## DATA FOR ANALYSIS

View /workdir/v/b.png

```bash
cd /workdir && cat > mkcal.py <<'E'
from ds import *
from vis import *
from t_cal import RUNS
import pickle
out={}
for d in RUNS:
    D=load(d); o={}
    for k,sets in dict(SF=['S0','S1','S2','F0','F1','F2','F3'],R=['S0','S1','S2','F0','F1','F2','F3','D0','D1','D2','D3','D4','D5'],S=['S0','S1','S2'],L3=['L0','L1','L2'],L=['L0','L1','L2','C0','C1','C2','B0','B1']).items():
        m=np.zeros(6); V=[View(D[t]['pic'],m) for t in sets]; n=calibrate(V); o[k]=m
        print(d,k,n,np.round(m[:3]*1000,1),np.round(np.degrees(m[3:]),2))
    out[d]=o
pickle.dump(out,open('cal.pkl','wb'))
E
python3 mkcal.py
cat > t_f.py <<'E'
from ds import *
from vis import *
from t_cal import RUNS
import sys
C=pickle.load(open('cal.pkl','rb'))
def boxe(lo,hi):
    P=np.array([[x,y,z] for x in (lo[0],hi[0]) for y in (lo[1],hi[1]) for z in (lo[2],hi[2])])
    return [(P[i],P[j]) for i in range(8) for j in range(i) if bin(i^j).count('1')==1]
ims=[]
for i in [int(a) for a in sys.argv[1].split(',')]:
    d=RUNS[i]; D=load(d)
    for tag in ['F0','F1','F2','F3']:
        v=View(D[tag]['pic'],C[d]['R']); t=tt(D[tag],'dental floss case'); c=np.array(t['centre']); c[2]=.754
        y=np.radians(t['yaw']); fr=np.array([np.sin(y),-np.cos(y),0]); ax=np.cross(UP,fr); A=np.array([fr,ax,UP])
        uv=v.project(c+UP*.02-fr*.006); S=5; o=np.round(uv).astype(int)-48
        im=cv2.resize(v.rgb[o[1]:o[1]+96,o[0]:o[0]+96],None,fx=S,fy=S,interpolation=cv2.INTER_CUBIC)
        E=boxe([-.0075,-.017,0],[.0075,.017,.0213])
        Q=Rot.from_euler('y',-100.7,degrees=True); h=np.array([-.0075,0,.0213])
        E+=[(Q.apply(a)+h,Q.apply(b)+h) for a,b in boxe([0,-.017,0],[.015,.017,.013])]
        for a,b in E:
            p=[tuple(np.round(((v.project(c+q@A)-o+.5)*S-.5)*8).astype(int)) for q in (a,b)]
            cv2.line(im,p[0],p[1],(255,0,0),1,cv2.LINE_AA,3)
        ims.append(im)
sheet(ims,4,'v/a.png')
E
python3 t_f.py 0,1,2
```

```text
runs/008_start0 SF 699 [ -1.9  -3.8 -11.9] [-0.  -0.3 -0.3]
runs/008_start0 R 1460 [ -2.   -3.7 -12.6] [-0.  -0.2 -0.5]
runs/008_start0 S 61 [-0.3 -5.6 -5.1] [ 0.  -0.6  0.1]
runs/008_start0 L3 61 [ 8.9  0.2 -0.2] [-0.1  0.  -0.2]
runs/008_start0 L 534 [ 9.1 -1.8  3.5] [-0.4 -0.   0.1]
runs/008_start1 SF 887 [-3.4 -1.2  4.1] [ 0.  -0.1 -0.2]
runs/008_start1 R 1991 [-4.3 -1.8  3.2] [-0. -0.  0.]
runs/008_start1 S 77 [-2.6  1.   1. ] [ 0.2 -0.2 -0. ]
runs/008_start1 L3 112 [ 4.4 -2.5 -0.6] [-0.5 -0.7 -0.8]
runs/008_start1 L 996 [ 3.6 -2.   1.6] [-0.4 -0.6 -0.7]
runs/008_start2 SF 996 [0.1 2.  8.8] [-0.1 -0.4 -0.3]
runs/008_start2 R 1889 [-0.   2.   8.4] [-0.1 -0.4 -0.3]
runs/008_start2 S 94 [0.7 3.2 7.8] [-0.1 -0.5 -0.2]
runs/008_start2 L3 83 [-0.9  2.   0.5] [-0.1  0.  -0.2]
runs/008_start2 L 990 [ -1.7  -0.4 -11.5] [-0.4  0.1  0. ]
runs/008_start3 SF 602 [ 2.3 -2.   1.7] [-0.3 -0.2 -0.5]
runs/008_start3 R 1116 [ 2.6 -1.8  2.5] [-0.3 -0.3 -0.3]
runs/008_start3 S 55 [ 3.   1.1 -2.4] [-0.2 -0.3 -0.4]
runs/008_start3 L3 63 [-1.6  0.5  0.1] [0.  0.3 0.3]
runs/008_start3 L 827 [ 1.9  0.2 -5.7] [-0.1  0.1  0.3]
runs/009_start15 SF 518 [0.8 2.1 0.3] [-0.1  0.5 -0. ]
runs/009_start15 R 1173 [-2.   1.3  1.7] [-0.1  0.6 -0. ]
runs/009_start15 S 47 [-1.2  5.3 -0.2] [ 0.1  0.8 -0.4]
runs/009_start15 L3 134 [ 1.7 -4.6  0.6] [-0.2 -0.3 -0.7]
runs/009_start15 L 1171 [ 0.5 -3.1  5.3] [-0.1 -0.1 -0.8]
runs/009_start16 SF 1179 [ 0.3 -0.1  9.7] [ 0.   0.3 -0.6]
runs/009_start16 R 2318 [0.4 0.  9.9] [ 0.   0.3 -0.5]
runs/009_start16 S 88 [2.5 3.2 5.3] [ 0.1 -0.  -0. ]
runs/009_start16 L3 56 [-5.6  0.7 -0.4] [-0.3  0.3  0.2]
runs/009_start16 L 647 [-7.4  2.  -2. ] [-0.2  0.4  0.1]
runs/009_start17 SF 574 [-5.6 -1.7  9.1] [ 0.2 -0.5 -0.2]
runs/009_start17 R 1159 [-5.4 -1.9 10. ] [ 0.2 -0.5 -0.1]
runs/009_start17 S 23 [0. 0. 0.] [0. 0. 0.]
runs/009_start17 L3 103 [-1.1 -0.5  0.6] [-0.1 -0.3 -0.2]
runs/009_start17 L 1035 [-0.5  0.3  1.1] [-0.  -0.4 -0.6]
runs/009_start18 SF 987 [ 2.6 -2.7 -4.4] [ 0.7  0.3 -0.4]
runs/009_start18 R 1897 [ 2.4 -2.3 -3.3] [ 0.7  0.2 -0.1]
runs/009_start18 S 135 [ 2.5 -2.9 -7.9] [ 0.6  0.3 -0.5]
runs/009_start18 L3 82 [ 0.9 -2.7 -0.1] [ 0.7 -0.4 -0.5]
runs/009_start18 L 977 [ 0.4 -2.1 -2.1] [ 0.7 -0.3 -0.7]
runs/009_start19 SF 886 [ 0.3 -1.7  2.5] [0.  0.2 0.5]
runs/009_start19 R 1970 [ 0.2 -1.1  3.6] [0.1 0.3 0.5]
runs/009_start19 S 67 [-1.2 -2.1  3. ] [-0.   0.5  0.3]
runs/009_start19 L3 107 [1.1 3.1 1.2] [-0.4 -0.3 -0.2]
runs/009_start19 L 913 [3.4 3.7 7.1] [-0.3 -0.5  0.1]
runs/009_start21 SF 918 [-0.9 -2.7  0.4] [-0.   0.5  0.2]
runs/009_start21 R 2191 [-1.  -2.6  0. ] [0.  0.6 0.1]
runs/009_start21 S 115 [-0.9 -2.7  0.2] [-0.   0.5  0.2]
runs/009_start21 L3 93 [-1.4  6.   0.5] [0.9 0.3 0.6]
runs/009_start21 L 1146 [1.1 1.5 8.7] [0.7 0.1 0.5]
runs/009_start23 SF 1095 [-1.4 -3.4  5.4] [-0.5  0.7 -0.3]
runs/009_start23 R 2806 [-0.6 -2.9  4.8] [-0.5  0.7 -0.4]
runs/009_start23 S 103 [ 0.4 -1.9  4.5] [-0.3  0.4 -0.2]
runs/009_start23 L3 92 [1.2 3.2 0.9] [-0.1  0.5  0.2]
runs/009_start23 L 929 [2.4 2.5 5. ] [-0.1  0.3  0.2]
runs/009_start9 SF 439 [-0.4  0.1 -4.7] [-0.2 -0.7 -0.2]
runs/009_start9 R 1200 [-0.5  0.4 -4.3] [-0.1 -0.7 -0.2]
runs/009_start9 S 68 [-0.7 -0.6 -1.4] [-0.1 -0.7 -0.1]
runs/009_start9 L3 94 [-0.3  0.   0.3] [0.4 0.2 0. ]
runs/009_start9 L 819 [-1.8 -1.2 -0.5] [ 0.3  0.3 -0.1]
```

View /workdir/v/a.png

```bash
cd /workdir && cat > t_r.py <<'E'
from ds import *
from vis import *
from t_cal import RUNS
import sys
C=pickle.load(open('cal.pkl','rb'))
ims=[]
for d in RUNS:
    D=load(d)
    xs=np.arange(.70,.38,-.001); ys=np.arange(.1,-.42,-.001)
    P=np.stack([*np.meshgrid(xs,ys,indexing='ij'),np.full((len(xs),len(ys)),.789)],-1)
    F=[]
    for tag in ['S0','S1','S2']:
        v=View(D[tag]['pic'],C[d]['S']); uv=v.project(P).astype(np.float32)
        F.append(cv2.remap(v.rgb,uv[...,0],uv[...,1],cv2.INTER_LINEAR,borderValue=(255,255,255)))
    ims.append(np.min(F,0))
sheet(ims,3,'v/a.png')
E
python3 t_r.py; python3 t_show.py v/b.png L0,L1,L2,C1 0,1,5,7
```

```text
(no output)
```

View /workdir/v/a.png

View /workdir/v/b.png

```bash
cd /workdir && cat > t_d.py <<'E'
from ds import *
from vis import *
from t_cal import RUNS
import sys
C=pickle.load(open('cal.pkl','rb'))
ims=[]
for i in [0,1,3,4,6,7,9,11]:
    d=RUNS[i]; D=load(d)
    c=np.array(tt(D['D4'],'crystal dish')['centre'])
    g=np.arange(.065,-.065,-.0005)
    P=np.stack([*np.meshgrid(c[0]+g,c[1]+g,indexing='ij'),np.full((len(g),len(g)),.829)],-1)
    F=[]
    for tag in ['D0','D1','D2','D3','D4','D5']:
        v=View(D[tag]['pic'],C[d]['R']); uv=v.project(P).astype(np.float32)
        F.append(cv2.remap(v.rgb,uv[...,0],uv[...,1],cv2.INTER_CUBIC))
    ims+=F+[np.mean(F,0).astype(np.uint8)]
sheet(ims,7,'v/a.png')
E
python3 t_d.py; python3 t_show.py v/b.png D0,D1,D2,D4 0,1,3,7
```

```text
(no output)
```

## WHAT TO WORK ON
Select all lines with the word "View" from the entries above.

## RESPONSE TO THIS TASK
View /workdir/v/b.png
        m=np.zeros(6); V=[View(D[t]['pic'],m) for t in sets]; n=calibrate(V); o[k]=m
        v=View(D[tag]['pic'],C[d]['R']); t=tt(D[tag],'dental floss case'); c=np.array(t['centre']); c[2]=.754
View /workdir/v/a.png
        v=View(D[tag]['pic'],C[d]['S']); uv=v.project(P).astype(np.float32)
View /workdir/v/a.png
View /workdir/v/b.png
        v=View(D[tag]['pic'],C[d]['R']); uv=v.project(P).astype(np.float32)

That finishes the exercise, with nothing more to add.